Eventually, a government agency sweeps in, spins lies about the boat and the missing people, then transports the vessel to a secure location for research, recruiting Robert Grim, a retired paranormal expert with a drinking problem (who also made an appearance in Olde Heuvelt’s previous novel “Hex”), to study the ship. Meanwhile, Luca is accosted by dark visions; people refuse to stay quiet about their missing loved ones; foreign forces try to acquire the ship; and nobody seems to see the menace the Oracle is bringing their way.

In “Oracle,” Olde Heuvelt deftly juggles many characters while delivering chapters full of supernatural mayhem. This is a novel that toys with the end of humanity, but the threshold to the apocalypse has seldom been so fun. This is Olde Heuvelt’s sharpest, most compelling work to date.

Vampires are back, and C.J. Tudor’s THE GATHERING (Ballantine, 336 pp., $29) comes to join the fun.

Detective Barbara Atkins works for the Forensic Vampyr Anthropology Department.
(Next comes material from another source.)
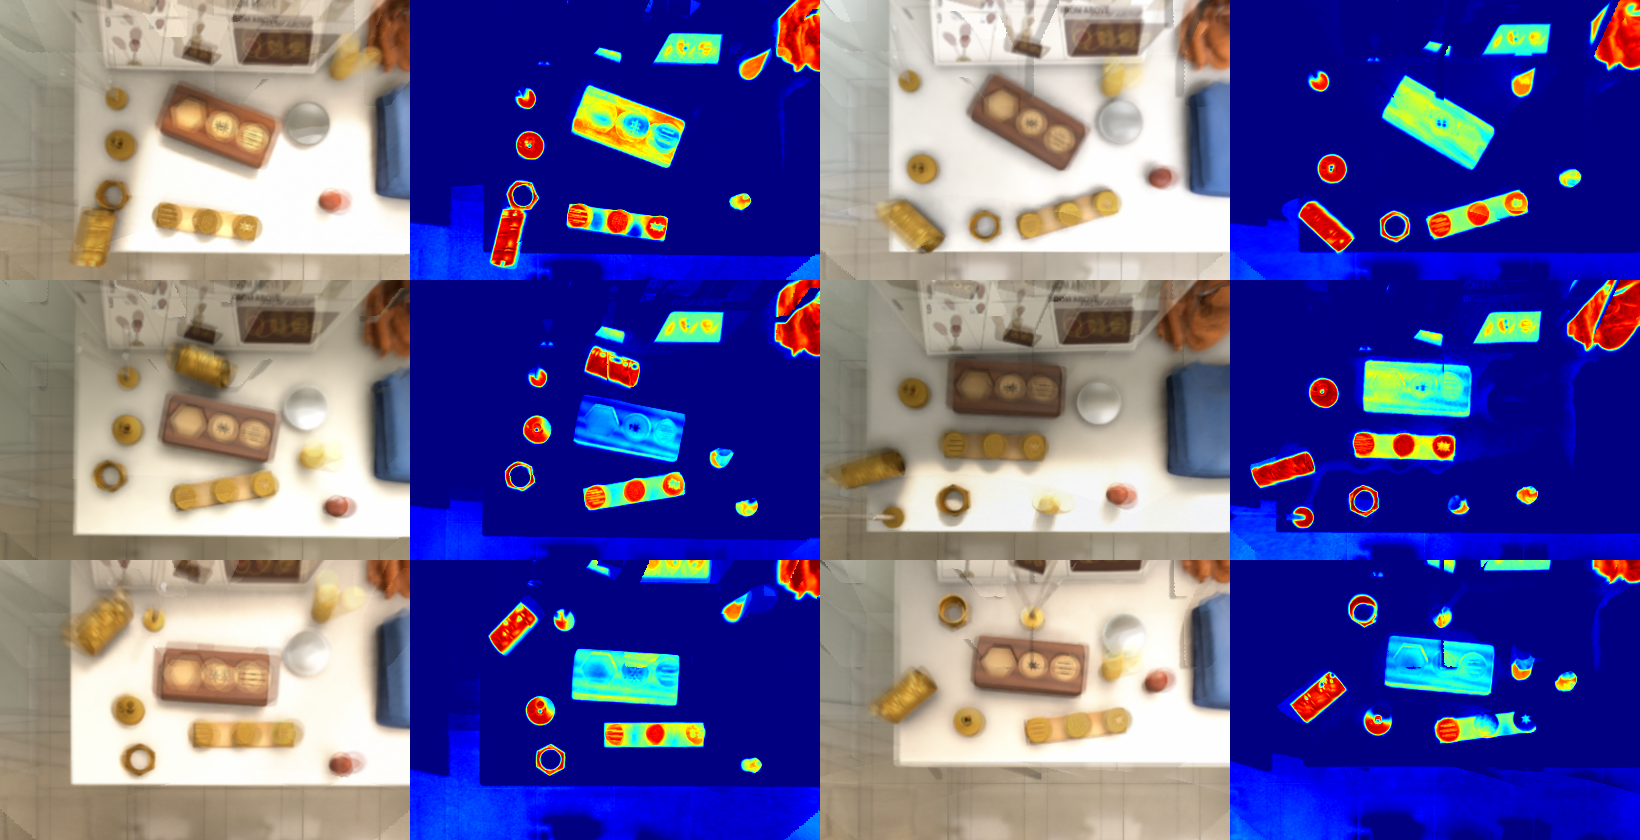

When a boy is murdered in Deadhart, Alaska, Atkins is sent to investigate. The town’s citizens are pinning the killing on a nearby vampyr group called “the Colony,” and they say they have video proof, but as Atkins does her job, she discovers that the evidence has been staged and things are more complicated than they seem. To crack the case, she teams up with Deadhart’s previous sheriff, and together, they must find the culprit before residents do something they’ll regret.